Dimension Reduction and Alleviation of Confounding for Spatial Generalized Linear Mixed Models
John Hughes, Murali Haran

TL;DR
This paper introduces a new parameterization for spatial generalized linear mixed models that reduces confounding and computational complexity, improving inference for non-Gaussian spatial data like disease counts and ecological binary data.
Contribution
The authors propose a novel parameterization of SGLMMs that alleviates spatial confounding and reduces the dimension of spatial random effects, enhancing interpretability and computational efficiency.
Findings
Effective in simulated binary, count, and Gaussian datasets
Improves inference accuracy by reducing confounding effects
Speeds up computation for large spatial datasets
Abstract
Non-gaussian spatial data are very common in many disciplines.
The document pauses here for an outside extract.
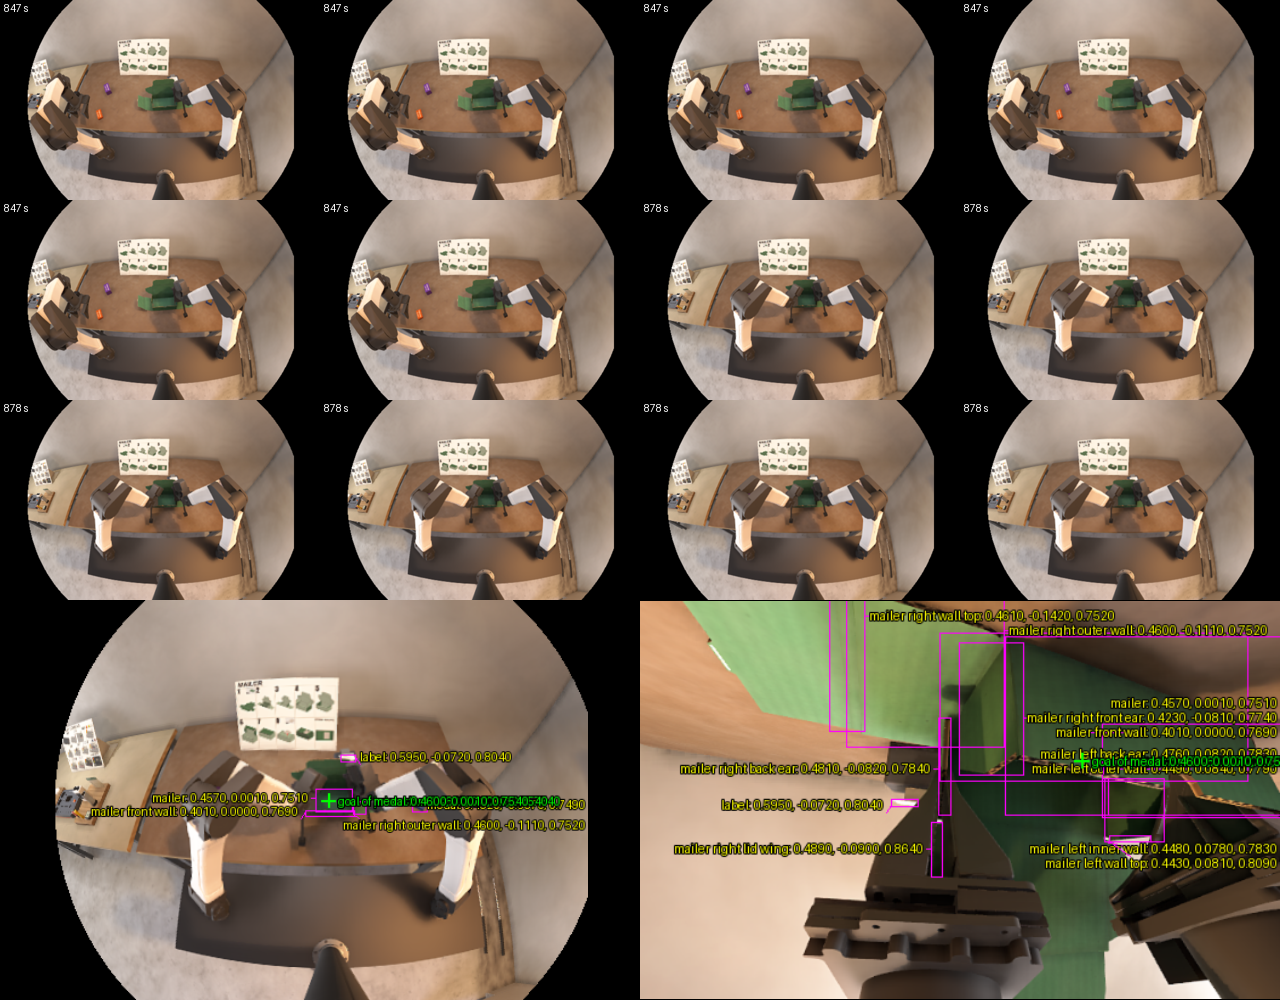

For instance, count data are common in disease mapping, and binary data are common in ecology. When fitting spatial regressions for such data, one needs to account for dependence to ensure reliable inference for the regression coefficients. The spatial generalized linear mixed model (SGLMM) offers a very popular and flexible approach to modeling such data, but the SGLMM suffers from three major shortcomings: (1) uninterpretability of parameters due to spatial confounding, (2) variance inflation due to spatial confounding, and (3) high-dimensional spatial random effects that make fully Bayesian inference for such models computationally challenging. We propose a new parameterization of the SGLMM that alleviates spatial confounding and speeds computation by greatly reducing the dimension of the spatial random effects. We…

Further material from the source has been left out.